I'm trying to overload the following operators to sort a string array using a Quick Sort or possibly Merge Sort algorithm. I'm have all my functions in a single class but I'm getting a "too many parameters for this operator function" error. Indeed, it will only accept one parameter. I looked up the problem and in a forum someone said that you can only use one parameter when overloading an operator inside a class. This doesn't make much sense to me. I'm trying to compare strings so I need the two parameters for the overloading. Am I supposed to overload the operators outside the class, and how would this work?
Here's my code:
#include <iostream>
#include <fstream>
#include <string>
using namespace std;
class Preprocessing
{
public:
void readFile(string list[], int size);
void quickSort(int list[], int lowerBound, int upperBound);
void swapItem(int &a, int &b);
//These are the overloading functions I'm trying to implement
bool operator<=(string a, string b);
bool operator<(string a, string b);
bool operator>(string a, string b);
};
void Preprocessing::readFile(string list[], int size)
{
ifstream myFile;
myFile.open("words.txt");
for (int i = 0; i < size; i++)
{
myFile >> list[i];
}
myFile.close();
}
void Preprocessing::quickSort(int list[], int lowerBound, int upperBound)
{
int i, j, pivot;
i = lowerBound;
j = upperBound;
pivot = list[(i + j) / 2];
while (i <= j)
{
while(list[i] < pivot)
{
i = i + 1;
}
while (list[j] > pivot)
{
j = j - 1;
}
if (i <= j)
{
swapItem(list[i], list[j]);
i = i + 1;
j = j - 1;
}//end if
}//end outter while
if (lowerBound < j)
{
quickSort(list, lowerBound, j);
}
if (i < upperBound)
{
quickSort(list, i, upperBound);
}//end recursive if
}//end function
void Preprocessing::swapItem(int &a, int &b){
int tmp;
tmp = a;
a = b;
b = tmp;
}
bool Preprocessing::operator<=(string a, string b)
{
if (a.compare(b) > 0)
return false;
else if (a.compare(b) == 0)
return true;
else
return true;
}
bool Preprocessing::operator<(string a, string b)
{
if (a.compare(b) > 0)
return false;
else if (a.compare(b) == 0)
return true;
else
return true;
}
bool Preprocessing::operator>(string a, string b)
{
if (a.compare(b) > 0)
return false;
else if (a.compare(b) == 0)
return true;
else
return true;
}
The signatures for the operators are incorrect:
bool operator<=(string a, string b);
bool operator<(string a, string b);
bool operator>(string a, string b);
When you overload an operator - and you implement it as a member function, it should only accept one argument (the other thing to compare to)

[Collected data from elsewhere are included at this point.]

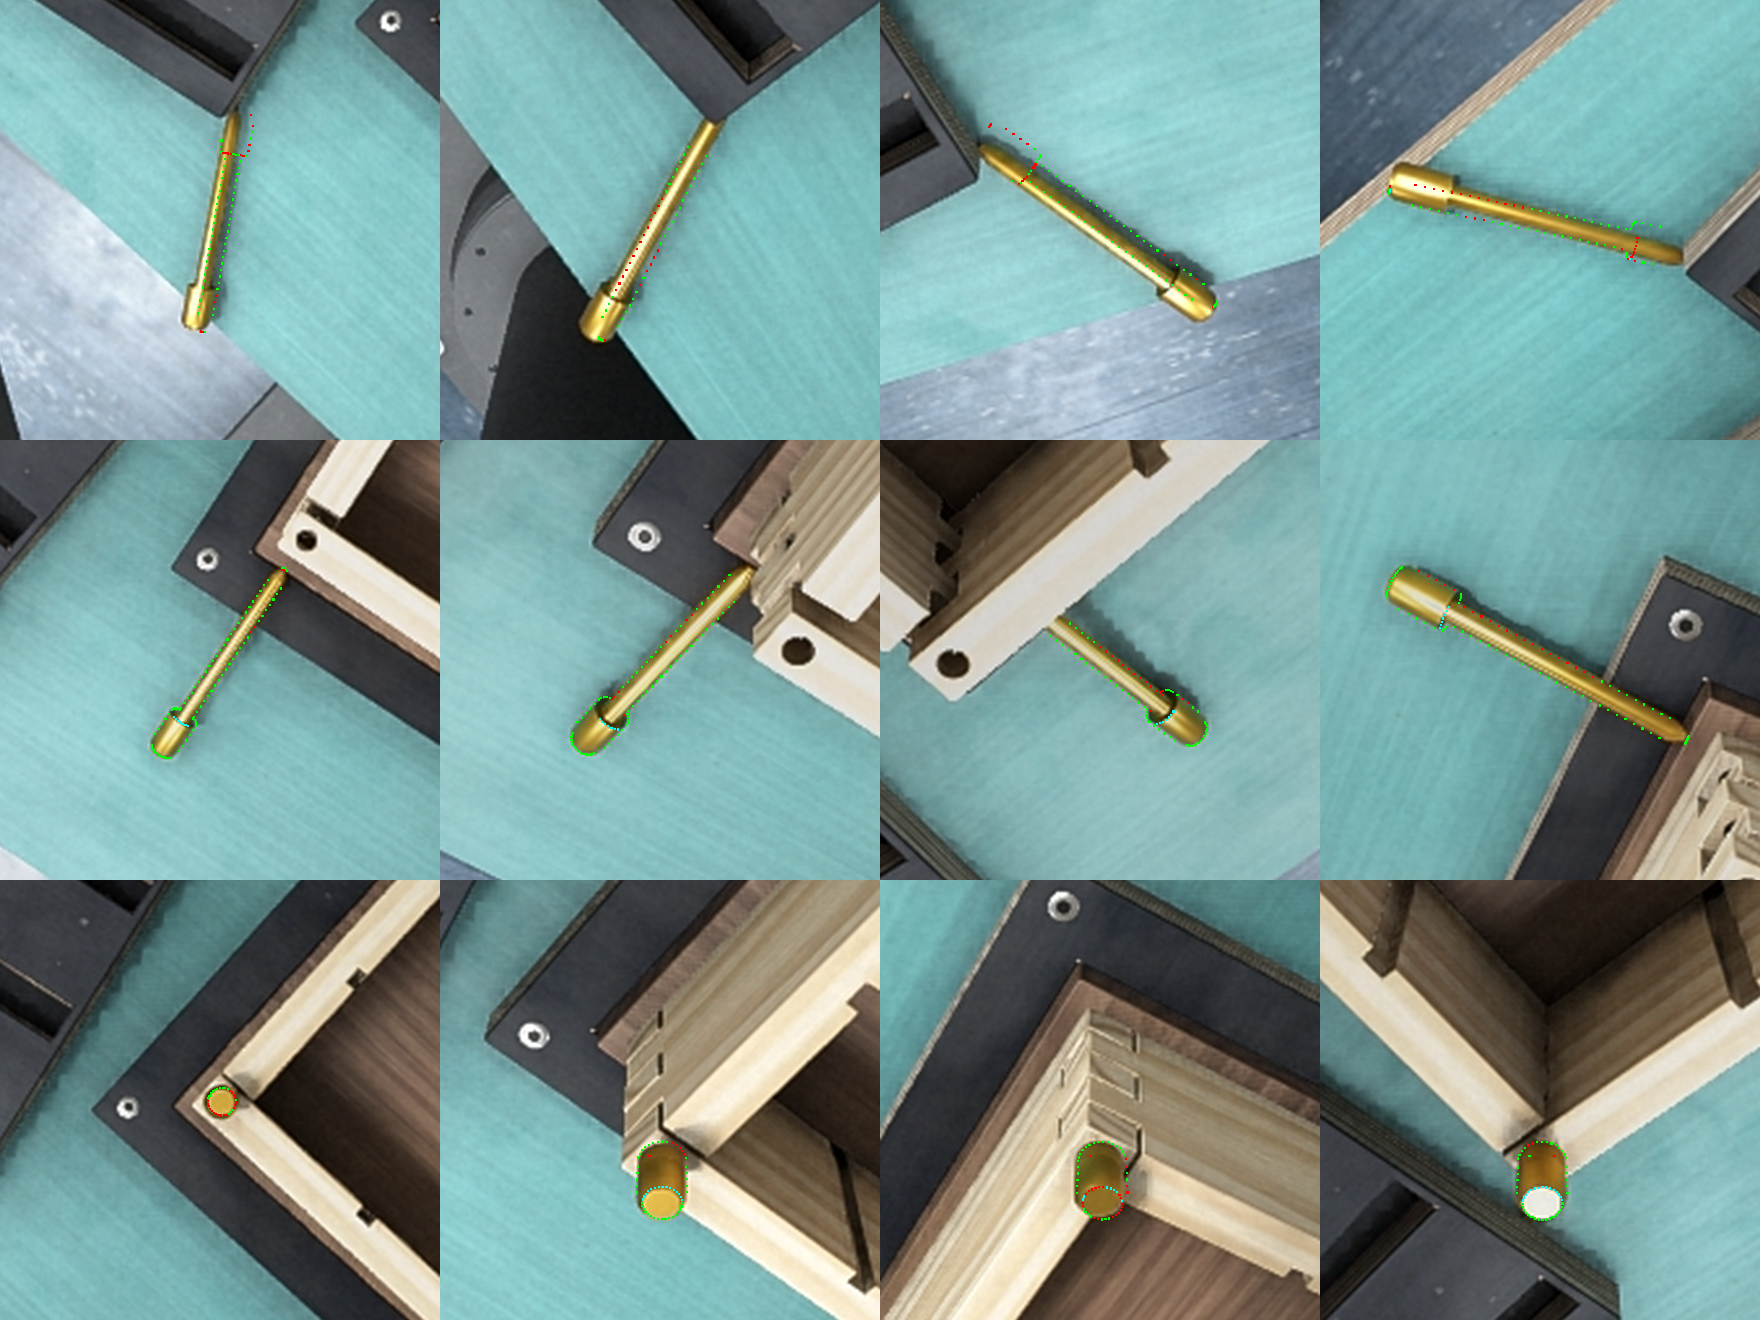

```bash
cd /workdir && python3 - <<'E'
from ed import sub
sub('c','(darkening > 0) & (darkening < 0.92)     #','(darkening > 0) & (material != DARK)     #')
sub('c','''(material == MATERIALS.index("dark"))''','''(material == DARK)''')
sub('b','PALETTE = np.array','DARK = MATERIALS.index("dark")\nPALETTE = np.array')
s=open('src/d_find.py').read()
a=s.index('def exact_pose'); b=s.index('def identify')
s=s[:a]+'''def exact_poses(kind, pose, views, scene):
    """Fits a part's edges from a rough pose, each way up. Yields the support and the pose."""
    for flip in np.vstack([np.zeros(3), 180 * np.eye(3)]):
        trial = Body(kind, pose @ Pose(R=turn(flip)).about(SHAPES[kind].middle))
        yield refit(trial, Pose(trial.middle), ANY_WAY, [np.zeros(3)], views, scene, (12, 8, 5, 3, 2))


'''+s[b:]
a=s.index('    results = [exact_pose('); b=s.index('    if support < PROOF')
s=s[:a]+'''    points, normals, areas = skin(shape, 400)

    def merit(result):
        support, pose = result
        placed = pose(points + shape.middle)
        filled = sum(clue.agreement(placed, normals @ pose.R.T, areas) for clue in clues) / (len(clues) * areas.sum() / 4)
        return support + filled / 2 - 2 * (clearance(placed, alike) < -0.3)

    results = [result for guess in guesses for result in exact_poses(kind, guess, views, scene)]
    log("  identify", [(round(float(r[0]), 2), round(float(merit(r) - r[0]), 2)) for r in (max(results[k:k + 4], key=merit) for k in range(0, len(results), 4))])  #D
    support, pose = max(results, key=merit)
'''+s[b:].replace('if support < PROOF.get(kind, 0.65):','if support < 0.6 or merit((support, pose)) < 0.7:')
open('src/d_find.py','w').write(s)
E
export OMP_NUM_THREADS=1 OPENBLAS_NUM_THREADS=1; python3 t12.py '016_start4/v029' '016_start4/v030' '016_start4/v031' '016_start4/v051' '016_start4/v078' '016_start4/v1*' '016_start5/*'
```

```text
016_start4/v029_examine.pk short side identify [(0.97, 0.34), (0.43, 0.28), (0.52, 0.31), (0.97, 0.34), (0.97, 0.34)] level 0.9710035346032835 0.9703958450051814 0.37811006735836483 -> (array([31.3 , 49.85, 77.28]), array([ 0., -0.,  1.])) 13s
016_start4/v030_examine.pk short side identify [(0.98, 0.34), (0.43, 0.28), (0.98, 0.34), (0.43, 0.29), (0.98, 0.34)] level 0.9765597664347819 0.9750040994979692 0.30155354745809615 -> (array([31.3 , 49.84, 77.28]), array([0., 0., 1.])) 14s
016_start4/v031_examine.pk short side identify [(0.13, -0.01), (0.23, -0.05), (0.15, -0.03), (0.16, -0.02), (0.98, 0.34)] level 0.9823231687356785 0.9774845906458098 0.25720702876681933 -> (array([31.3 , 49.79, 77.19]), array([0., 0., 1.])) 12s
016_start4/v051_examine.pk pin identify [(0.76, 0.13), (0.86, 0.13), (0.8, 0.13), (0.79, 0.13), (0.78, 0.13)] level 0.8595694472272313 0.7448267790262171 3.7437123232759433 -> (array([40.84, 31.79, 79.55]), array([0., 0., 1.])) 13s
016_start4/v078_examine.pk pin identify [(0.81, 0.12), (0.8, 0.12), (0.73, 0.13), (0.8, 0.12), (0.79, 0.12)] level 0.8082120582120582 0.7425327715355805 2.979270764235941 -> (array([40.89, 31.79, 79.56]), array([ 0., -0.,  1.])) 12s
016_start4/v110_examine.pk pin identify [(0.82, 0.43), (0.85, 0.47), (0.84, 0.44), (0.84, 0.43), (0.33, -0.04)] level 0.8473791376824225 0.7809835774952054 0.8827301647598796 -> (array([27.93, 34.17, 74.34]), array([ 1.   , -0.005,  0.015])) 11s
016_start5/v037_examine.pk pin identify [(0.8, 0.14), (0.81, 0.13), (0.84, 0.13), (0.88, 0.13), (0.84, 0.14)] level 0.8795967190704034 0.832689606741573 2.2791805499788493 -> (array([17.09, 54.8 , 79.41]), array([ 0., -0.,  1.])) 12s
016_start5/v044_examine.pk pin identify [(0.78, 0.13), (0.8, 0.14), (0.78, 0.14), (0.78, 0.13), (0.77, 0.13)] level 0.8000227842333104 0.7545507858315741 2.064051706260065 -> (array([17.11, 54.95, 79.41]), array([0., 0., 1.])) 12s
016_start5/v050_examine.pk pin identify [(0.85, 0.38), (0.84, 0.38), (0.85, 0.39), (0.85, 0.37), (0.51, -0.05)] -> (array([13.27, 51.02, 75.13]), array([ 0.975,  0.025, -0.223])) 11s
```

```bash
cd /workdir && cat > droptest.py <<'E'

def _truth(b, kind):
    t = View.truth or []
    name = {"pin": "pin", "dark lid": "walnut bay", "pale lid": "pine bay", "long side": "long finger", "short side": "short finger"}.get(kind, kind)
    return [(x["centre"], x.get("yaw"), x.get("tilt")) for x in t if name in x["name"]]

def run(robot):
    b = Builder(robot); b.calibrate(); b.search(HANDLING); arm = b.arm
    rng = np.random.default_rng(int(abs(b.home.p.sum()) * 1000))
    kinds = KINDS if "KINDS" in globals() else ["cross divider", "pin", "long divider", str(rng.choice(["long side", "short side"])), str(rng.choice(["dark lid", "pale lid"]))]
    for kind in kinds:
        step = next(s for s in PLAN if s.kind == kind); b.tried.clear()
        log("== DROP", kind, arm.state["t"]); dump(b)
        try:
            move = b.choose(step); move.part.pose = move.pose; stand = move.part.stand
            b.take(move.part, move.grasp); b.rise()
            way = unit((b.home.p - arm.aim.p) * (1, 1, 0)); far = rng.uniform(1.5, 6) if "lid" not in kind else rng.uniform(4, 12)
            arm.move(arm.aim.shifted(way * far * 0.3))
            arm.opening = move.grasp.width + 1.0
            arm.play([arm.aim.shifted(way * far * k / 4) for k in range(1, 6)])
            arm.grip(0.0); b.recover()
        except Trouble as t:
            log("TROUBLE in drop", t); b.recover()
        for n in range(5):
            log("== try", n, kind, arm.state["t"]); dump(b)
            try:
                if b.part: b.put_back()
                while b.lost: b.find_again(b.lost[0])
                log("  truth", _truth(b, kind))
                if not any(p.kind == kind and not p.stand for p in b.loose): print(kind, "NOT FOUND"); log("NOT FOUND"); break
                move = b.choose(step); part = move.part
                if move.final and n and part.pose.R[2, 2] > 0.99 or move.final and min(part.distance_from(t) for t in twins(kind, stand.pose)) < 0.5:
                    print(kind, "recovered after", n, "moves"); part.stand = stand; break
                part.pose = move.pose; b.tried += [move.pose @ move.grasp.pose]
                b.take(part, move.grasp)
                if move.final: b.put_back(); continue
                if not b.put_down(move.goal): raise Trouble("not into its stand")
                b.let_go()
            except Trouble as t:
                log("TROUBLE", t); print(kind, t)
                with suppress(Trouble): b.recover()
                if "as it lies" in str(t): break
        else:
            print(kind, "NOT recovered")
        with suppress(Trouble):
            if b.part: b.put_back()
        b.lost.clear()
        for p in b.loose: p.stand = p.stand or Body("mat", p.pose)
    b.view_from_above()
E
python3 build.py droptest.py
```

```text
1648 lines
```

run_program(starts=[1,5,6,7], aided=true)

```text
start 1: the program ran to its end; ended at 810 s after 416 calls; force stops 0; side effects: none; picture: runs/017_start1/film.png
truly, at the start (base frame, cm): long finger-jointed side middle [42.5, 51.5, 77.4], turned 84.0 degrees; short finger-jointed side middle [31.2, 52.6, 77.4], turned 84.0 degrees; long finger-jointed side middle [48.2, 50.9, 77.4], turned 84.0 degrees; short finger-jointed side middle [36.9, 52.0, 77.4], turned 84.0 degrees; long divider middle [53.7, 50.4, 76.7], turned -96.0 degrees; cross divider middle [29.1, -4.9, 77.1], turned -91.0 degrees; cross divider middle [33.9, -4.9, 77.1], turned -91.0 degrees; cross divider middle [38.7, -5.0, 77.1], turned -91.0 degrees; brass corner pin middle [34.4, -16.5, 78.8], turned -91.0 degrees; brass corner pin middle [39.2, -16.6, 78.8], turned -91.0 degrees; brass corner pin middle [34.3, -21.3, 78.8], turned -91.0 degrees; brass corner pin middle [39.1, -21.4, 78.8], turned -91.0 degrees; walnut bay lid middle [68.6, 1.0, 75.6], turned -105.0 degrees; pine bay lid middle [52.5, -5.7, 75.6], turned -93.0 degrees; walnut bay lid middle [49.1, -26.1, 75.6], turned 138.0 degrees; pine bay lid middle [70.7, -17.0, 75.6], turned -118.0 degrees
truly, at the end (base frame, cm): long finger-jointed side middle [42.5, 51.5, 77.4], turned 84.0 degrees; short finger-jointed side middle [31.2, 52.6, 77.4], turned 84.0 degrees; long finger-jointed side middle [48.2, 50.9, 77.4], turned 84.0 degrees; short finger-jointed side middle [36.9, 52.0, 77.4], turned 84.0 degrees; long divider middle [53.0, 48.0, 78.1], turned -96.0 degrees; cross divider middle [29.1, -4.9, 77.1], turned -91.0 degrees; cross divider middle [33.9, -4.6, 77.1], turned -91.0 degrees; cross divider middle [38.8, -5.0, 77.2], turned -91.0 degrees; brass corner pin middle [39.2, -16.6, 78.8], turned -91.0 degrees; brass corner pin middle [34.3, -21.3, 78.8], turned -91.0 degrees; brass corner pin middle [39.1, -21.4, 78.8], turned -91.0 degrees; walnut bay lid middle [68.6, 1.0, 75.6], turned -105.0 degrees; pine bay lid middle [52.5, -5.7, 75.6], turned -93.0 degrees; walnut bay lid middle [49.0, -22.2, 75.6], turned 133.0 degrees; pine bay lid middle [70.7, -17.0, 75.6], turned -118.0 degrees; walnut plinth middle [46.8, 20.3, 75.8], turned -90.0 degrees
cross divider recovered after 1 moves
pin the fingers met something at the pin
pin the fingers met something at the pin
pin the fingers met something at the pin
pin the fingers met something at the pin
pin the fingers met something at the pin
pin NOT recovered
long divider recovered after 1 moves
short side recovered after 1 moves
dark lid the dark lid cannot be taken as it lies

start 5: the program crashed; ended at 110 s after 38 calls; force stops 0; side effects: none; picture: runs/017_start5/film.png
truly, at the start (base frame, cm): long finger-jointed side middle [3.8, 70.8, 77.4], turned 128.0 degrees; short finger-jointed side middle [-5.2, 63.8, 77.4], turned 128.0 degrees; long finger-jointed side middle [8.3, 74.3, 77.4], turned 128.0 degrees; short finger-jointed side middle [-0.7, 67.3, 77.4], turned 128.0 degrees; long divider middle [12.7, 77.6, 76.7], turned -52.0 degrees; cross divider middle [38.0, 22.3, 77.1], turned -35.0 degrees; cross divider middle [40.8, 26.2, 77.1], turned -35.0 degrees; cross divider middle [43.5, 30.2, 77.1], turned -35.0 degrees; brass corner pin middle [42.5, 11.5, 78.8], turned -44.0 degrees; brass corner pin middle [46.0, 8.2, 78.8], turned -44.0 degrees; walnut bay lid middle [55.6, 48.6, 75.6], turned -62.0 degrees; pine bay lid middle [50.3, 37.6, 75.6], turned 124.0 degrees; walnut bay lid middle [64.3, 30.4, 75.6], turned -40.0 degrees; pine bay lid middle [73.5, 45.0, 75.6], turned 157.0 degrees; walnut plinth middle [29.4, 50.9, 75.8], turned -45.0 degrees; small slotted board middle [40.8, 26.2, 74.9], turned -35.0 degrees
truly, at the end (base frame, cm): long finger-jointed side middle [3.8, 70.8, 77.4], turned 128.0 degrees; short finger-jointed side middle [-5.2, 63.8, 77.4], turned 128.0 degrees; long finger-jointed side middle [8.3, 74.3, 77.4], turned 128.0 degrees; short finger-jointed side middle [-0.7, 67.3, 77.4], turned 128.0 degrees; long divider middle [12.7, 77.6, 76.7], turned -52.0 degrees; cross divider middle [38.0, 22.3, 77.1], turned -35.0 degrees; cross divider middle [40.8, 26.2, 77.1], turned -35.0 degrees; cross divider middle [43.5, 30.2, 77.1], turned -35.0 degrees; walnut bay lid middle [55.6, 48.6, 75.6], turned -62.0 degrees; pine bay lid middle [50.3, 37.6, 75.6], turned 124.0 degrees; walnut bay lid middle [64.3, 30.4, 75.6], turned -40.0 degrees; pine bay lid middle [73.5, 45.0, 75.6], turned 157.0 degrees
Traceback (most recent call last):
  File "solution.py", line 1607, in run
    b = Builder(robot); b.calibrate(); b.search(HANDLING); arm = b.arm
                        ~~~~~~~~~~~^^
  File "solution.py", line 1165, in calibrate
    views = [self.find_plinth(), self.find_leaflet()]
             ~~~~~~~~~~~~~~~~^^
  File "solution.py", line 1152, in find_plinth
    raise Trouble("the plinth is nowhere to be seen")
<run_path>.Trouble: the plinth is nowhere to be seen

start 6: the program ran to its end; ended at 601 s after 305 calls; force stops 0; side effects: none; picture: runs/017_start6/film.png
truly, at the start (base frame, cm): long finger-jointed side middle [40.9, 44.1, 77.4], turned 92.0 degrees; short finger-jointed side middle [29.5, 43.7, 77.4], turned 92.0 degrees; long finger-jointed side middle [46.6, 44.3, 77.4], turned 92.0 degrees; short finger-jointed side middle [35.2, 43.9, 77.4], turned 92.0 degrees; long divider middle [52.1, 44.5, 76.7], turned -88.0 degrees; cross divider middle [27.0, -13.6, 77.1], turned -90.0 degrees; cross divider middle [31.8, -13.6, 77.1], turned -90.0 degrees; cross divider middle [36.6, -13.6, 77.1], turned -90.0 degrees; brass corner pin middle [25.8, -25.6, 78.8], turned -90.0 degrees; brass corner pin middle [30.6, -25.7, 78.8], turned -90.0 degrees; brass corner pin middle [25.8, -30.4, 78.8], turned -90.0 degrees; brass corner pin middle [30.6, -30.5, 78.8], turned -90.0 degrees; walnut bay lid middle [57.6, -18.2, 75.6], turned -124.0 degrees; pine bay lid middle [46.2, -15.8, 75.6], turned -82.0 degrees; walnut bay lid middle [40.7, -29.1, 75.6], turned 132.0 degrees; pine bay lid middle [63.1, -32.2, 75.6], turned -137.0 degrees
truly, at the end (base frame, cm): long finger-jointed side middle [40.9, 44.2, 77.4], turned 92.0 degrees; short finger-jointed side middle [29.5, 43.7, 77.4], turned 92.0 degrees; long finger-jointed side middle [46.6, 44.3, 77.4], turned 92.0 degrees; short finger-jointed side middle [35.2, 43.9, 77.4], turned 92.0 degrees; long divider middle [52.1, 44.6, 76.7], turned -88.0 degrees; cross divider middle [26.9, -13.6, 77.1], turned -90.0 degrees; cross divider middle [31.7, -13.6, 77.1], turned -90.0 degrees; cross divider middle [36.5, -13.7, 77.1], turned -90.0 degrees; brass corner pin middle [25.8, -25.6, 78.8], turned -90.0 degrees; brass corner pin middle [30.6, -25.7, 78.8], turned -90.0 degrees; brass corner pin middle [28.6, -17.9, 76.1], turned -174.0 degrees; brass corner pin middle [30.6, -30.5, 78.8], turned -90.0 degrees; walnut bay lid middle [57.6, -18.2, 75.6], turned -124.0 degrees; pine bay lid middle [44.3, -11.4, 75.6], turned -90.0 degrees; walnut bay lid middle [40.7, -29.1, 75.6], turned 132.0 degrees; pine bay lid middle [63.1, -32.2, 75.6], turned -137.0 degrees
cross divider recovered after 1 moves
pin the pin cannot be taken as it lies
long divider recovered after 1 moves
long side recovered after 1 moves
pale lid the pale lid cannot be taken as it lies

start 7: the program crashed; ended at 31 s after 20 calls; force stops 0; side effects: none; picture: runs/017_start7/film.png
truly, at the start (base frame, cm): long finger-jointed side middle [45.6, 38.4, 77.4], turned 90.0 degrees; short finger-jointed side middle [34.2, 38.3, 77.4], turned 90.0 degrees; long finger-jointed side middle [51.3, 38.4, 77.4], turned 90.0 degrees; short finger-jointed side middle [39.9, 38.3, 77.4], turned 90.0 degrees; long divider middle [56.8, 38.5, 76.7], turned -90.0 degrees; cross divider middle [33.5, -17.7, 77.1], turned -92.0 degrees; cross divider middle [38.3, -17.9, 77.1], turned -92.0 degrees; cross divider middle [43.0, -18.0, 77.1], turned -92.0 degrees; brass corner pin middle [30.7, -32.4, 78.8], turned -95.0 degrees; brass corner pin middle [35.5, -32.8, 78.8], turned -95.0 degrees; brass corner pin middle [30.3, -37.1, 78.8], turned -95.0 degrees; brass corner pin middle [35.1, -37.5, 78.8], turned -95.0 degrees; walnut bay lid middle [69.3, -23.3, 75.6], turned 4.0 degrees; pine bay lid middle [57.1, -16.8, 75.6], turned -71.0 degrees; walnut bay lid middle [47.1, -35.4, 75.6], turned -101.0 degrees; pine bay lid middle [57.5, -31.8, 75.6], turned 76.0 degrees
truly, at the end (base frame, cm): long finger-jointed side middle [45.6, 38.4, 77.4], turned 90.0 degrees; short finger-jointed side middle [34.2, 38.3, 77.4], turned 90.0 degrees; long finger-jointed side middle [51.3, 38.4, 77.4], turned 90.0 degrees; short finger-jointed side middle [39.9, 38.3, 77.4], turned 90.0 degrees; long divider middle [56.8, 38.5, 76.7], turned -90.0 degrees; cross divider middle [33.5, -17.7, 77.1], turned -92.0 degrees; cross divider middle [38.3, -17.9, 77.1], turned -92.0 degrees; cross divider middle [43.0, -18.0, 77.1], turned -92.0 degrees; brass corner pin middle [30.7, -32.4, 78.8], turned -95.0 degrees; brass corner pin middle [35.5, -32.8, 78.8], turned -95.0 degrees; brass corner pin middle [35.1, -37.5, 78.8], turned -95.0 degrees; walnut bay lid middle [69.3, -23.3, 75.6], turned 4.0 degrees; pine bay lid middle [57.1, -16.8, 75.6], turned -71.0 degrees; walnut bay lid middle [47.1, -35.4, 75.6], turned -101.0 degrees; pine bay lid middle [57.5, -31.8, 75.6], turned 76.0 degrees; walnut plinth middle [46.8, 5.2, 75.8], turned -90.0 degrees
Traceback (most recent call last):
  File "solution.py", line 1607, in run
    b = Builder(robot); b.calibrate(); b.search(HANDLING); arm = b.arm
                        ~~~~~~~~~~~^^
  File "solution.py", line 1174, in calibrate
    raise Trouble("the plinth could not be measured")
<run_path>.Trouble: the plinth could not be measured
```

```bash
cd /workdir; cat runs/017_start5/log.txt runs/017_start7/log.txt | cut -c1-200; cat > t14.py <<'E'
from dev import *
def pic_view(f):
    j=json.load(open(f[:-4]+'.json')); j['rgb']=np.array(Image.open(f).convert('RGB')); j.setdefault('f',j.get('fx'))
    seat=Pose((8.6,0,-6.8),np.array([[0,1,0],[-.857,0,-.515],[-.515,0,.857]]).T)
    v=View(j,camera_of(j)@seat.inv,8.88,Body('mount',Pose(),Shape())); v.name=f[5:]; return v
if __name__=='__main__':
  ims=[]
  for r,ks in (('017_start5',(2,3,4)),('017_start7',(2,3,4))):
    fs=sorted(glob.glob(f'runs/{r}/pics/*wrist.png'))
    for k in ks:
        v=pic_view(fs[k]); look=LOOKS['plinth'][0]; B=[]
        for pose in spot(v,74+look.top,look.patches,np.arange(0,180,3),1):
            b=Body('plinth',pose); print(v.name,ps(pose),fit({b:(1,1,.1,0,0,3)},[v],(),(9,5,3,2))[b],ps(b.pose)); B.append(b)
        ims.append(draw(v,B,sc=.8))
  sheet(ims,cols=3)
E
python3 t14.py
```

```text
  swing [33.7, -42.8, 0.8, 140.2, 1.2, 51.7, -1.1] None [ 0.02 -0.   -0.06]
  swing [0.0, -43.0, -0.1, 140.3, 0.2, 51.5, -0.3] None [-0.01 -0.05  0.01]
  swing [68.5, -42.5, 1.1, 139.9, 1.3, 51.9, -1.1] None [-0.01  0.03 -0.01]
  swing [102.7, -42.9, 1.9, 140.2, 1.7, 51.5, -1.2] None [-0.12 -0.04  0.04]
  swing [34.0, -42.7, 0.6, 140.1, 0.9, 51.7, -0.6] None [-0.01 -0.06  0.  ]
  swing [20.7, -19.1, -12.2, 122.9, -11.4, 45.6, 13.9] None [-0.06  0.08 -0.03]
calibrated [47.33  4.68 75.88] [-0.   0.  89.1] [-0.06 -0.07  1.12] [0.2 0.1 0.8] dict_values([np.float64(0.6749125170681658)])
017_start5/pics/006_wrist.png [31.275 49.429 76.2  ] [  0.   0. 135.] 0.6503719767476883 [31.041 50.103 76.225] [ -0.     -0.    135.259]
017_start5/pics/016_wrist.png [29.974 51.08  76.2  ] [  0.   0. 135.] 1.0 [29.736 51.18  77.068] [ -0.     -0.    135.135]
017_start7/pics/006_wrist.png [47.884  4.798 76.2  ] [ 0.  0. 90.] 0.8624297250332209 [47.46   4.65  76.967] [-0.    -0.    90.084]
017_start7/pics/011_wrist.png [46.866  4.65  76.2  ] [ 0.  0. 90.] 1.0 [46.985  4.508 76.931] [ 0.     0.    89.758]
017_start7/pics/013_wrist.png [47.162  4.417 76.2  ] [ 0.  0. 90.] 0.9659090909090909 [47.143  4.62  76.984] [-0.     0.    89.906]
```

If non-member function (i.e. friend), then you can provide two arguments, however it cannot match an exiting operator (there is one already defined for std::string), and typically should accept your class as lhs and rhs for testing.
An operator inside a class, whatever it is, has the special meaning of applying that operator to an instance of that class and optionally to parameters.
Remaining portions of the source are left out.